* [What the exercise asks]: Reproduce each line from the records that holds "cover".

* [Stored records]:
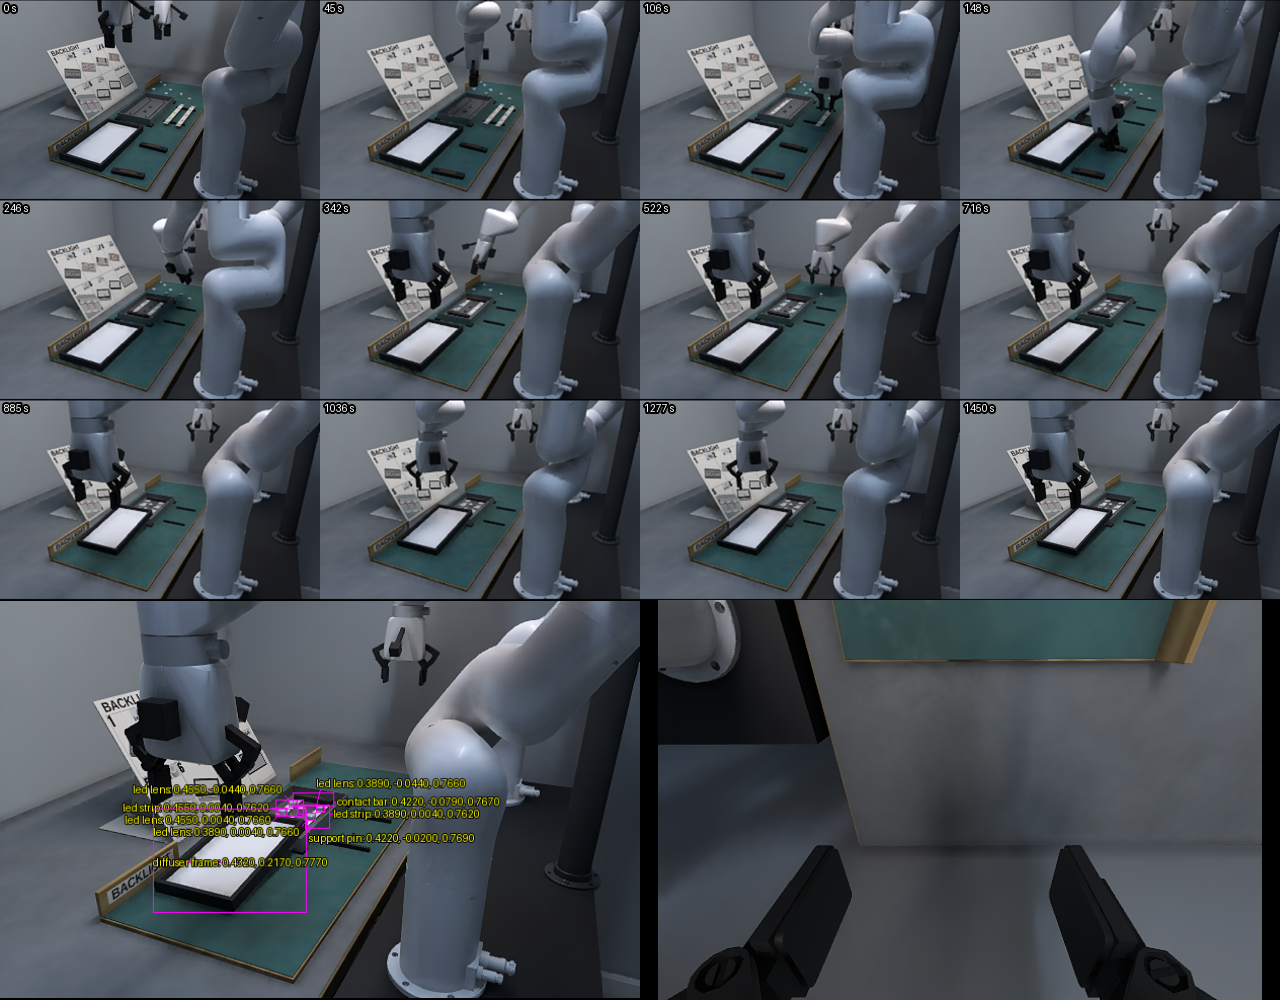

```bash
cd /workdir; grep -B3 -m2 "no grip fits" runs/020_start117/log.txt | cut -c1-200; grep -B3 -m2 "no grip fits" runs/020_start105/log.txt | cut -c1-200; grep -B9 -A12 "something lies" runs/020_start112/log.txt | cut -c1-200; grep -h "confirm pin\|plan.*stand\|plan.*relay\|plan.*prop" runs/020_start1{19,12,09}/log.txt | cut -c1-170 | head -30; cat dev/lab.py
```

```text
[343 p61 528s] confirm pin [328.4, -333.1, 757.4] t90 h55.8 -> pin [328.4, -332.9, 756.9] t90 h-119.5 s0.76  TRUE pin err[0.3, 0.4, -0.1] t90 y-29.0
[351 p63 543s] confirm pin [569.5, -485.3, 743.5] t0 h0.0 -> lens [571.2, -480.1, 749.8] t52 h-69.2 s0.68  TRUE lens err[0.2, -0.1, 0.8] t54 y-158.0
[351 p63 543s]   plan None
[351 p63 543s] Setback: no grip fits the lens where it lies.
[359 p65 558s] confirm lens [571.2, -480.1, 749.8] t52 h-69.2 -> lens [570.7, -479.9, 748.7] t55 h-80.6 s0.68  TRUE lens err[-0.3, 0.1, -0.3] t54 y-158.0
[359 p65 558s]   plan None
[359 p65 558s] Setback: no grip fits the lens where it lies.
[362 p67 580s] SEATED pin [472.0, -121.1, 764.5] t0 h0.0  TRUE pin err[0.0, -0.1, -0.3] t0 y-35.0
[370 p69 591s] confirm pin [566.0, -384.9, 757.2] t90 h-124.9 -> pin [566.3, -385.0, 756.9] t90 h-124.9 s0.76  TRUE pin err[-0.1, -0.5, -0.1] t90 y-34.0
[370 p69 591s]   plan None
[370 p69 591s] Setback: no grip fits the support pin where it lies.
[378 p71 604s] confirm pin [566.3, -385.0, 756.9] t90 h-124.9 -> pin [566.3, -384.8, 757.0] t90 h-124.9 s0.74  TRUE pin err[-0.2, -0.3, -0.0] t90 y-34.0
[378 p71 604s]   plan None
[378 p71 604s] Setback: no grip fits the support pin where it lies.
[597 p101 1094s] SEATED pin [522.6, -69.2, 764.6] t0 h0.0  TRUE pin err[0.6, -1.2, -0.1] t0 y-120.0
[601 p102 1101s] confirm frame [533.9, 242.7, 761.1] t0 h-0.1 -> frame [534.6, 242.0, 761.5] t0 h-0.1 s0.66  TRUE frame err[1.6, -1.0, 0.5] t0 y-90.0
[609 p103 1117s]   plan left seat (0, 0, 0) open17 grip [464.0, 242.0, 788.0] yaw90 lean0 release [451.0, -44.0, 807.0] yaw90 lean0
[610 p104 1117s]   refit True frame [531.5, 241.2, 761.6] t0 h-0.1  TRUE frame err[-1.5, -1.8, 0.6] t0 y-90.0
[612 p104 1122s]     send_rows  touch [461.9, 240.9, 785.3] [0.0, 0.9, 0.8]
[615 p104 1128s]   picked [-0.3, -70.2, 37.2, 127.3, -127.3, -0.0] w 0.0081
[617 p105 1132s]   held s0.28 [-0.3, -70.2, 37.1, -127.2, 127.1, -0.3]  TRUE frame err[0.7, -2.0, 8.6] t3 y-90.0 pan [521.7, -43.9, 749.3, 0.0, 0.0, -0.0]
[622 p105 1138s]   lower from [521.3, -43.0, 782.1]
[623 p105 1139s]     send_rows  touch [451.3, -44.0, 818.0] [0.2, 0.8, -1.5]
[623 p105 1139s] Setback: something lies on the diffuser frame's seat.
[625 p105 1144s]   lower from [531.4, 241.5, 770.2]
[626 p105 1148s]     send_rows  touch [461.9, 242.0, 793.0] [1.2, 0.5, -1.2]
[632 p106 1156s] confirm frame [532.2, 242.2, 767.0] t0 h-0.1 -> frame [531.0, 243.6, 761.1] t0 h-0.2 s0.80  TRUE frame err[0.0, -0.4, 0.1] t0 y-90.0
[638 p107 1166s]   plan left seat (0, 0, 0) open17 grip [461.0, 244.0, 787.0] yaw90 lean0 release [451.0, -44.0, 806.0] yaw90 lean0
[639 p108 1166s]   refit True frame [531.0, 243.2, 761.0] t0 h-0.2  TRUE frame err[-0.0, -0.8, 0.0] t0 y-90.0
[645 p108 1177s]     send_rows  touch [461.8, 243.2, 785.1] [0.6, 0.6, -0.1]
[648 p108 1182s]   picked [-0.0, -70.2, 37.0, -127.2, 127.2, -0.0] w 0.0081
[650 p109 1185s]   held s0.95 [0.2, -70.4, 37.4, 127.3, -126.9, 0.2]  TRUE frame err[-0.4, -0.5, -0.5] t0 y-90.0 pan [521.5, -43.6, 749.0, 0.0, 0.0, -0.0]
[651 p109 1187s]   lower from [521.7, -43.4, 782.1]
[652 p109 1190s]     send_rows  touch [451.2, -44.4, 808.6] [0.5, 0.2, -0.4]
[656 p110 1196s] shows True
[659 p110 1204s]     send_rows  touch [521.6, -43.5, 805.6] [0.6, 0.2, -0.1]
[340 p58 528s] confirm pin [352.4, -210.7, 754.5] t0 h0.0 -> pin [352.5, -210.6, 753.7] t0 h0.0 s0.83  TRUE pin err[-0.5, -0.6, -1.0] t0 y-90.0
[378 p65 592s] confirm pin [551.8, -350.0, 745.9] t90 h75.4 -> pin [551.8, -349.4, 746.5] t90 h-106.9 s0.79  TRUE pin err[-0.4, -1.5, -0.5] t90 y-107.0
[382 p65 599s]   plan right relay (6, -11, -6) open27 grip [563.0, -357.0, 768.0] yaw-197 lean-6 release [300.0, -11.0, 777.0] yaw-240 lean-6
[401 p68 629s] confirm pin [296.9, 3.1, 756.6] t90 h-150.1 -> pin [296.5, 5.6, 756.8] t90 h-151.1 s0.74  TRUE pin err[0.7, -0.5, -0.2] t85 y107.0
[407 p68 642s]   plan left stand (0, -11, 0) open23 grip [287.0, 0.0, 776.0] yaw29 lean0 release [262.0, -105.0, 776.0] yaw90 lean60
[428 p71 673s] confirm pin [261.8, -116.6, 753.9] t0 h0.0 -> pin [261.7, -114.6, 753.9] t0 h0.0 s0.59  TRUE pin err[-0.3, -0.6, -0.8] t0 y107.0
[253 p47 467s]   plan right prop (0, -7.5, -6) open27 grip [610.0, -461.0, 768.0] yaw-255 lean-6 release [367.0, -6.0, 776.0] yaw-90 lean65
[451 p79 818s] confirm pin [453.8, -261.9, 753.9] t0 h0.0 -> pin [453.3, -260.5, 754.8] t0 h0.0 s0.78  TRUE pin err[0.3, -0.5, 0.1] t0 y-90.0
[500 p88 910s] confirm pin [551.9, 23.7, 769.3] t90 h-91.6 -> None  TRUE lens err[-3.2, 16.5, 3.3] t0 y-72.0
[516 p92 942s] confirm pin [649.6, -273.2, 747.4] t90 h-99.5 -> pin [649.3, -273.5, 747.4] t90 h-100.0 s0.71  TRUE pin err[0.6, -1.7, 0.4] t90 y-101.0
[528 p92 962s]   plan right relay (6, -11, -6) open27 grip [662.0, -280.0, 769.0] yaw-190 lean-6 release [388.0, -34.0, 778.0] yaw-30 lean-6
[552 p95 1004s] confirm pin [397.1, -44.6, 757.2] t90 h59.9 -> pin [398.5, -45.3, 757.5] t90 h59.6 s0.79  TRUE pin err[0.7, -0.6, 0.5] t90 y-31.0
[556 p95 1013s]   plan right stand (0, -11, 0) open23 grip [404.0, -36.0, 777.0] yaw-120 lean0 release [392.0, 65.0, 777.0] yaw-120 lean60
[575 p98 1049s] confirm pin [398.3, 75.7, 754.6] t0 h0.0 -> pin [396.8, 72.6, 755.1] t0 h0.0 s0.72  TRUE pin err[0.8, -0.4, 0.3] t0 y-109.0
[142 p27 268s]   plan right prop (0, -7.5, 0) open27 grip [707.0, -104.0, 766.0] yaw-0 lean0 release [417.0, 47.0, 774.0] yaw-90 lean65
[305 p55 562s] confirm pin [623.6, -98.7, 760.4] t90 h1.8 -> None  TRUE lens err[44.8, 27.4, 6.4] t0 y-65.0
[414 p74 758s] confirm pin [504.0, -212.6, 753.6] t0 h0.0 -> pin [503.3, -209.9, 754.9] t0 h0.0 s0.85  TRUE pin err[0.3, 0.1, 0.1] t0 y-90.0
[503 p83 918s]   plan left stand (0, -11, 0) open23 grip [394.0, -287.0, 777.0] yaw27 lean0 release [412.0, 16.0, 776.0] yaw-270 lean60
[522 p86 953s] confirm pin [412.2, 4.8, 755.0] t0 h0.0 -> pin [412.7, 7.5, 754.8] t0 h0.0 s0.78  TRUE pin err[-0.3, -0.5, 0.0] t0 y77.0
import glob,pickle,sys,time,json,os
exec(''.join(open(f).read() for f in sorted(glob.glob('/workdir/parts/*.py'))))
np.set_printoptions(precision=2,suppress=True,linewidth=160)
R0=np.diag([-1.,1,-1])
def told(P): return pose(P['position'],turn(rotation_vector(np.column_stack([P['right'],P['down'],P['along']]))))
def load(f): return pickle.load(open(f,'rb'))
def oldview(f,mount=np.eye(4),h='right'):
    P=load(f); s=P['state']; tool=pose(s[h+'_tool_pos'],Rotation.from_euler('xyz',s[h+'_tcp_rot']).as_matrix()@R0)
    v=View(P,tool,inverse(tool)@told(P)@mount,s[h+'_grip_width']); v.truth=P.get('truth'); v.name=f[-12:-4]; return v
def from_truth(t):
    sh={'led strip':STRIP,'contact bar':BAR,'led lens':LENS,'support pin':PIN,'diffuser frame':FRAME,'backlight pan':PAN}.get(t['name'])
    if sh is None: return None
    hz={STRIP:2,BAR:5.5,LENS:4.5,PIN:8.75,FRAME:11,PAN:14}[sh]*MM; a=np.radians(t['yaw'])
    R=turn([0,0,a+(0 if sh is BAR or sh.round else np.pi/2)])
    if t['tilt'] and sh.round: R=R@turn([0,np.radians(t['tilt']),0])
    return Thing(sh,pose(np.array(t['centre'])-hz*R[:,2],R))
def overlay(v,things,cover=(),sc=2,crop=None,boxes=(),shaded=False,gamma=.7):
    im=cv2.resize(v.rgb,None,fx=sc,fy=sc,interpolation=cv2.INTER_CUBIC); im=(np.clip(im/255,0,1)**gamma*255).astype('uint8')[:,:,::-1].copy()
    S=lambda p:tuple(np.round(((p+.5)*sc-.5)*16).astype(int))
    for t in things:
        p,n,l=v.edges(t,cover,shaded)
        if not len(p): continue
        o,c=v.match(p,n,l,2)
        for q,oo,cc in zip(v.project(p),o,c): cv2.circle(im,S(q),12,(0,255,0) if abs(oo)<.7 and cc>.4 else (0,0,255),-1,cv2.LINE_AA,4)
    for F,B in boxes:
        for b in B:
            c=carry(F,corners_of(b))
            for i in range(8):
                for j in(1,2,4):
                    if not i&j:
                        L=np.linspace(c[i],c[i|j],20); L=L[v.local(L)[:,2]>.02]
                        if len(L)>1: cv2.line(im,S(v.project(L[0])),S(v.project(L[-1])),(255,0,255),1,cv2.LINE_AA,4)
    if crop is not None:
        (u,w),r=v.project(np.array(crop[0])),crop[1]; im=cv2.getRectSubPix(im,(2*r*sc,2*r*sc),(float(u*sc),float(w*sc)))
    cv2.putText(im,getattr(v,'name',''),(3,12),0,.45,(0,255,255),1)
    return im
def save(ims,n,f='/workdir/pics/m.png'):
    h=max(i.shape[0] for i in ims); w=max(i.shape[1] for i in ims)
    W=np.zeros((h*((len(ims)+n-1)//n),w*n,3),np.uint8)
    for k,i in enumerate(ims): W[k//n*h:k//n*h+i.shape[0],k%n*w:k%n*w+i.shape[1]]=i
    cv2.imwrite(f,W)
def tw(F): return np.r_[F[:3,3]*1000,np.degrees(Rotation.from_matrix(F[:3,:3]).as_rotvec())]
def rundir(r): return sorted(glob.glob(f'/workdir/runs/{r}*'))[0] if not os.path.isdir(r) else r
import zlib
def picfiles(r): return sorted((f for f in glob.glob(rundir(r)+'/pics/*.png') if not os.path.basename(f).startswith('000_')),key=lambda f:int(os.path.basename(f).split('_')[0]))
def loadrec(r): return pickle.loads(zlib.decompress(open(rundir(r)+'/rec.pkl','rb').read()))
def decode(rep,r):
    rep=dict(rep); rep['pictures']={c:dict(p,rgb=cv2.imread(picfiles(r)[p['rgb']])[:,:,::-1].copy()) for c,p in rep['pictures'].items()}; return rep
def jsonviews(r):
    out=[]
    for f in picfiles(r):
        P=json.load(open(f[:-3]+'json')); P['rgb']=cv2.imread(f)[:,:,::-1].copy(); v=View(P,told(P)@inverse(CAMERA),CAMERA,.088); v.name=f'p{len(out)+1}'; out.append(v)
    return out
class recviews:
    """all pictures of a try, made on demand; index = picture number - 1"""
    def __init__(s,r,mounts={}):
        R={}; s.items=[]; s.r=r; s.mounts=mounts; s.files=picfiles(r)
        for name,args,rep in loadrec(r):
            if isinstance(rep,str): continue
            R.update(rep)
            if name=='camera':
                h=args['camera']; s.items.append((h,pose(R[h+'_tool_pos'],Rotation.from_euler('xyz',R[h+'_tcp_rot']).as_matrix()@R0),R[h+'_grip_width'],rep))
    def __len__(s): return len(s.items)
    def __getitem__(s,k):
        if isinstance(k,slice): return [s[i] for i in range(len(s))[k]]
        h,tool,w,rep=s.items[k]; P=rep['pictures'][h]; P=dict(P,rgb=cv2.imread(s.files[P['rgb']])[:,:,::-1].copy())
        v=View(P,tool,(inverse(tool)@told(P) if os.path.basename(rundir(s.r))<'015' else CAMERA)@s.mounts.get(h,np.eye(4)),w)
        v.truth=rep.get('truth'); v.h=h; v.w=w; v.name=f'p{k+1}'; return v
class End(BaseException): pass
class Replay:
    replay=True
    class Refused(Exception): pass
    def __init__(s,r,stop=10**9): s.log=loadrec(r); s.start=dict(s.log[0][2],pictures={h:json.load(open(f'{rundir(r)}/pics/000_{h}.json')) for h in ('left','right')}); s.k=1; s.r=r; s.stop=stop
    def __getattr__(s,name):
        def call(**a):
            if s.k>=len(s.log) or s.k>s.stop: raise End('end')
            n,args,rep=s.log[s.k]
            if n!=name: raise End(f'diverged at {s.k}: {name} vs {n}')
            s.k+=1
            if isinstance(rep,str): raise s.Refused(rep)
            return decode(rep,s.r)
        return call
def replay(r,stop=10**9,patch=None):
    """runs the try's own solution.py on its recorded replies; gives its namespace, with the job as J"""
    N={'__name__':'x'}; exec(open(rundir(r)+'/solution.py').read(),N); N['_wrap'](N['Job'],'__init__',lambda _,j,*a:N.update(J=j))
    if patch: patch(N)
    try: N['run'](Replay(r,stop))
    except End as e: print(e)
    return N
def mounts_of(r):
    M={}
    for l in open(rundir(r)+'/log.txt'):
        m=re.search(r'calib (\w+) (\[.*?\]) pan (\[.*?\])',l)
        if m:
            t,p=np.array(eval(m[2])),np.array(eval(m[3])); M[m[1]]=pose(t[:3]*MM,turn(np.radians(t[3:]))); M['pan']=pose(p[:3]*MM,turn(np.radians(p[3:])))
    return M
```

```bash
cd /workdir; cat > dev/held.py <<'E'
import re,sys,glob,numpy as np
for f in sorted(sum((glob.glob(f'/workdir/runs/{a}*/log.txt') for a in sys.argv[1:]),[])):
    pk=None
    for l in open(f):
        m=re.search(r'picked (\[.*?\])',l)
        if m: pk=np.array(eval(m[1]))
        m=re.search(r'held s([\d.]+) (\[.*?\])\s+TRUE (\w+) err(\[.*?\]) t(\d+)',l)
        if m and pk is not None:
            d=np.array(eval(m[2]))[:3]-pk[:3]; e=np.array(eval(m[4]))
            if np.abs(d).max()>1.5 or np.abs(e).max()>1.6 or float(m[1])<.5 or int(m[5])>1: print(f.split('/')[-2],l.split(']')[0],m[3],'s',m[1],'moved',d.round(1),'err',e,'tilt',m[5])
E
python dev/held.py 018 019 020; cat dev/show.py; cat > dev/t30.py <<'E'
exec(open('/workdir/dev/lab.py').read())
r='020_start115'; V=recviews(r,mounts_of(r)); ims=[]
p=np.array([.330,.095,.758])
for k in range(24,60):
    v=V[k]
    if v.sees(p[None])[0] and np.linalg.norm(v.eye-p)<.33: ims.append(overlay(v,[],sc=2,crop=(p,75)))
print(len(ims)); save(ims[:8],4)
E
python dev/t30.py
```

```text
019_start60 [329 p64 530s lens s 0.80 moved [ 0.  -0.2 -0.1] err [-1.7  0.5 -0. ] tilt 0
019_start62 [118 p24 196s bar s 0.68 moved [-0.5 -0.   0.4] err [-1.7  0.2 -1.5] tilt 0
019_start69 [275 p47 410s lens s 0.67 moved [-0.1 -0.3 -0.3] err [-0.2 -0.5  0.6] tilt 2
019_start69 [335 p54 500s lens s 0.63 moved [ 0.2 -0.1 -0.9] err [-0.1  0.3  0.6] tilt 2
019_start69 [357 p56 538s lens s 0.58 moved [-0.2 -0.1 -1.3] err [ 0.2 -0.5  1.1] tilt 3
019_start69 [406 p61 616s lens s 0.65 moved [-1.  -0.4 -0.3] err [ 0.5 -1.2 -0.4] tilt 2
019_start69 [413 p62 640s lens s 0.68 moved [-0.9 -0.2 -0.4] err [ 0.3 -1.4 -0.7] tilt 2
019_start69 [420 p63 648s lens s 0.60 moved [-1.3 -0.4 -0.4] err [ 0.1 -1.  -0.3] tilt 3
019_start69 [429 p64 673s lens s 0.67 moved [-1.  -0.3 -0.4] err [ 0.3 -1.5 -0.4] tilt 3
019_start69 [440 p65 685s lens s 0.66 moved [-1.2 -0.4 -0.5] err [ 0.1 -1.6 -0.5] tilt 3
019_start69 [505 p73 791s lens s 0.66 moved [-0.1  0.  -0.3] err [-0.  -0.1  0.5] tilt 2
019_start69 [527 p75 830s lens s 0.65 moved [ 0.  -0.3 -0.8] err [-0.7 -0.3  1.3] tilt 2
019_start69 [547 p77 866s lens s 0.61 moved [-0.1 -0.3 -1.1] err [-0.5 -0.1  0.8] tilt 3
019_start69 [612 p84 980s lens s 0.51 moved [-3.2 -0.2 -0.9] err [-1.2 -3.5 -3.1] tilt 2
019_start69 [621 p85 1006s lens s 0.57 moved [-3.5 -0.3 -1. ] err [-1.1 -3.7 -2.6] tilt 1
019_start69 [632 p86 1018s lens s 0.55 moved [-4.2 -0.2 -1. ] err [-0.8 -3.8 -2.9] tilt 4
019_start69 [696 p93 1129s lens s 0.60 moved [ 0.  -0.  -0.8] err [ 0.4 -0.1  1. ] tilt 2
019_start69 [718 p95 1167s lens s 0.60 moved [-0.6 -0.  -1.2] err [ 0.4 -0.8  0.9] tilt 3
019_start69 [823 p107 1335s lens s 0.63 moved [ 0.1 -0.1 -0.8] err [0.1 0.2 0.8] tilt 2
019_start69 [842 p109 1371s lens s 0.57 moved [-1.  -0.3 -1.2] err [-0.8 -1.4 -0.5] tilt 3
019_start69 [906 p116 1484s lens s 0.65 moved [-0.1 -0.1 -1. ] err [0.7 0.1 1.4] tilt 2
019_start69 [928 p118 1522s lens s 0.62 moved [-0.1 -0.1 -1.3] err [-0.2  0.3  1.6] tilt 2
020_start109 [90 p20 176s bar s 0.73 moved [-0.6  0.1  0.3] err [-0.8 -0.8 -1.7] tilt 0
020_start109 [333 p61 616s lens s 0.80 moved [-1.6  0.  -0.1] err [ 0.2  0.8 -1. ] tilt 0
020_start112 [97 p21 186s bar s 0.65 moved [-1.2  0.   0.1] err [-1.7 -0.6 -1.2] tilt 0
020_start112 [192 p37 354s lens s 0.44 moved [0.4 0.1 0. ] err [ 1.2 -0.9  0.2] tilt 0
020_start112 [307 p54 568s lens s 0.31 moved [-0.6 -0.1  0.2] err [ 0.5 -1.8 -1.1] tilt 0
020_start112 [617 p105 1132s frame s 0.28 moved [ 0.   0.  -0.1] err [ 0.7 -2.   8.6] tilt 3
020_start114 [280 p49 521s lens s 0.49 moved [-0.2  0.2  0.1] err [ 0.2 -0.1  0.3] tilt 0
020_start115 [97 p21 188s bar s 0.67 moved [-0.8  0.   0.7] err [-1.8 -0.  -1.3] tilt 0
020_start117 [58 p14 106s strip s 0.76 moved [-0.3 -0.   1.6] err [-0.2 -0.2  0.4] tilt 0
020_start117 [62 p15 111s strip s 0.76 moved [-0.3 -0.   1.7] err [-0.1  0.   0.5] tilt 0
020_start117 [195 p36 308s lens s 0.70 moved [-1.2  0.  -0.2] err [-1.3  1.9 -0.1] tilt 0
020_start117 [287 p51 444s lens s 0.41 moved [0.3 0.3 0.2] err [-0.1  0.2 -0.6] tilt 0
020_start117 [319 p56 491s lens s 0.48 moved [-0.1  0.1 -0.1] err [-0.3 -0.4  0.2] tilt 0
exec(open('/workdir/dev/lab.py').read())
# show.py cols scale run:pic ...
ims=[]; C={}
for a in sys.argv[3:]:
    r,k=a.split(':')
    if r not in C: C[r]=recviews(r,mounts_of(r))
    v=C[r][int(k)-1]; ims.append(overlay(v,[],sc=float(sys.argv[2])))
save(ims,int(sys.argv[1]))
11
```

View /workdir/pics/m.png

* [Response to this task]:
def overlay(v,things,cover=(),sc=2,crop=None,boxes=(),shaded=False,gamma=.7):
        p,n,l=v.edges(t,cover,shaded)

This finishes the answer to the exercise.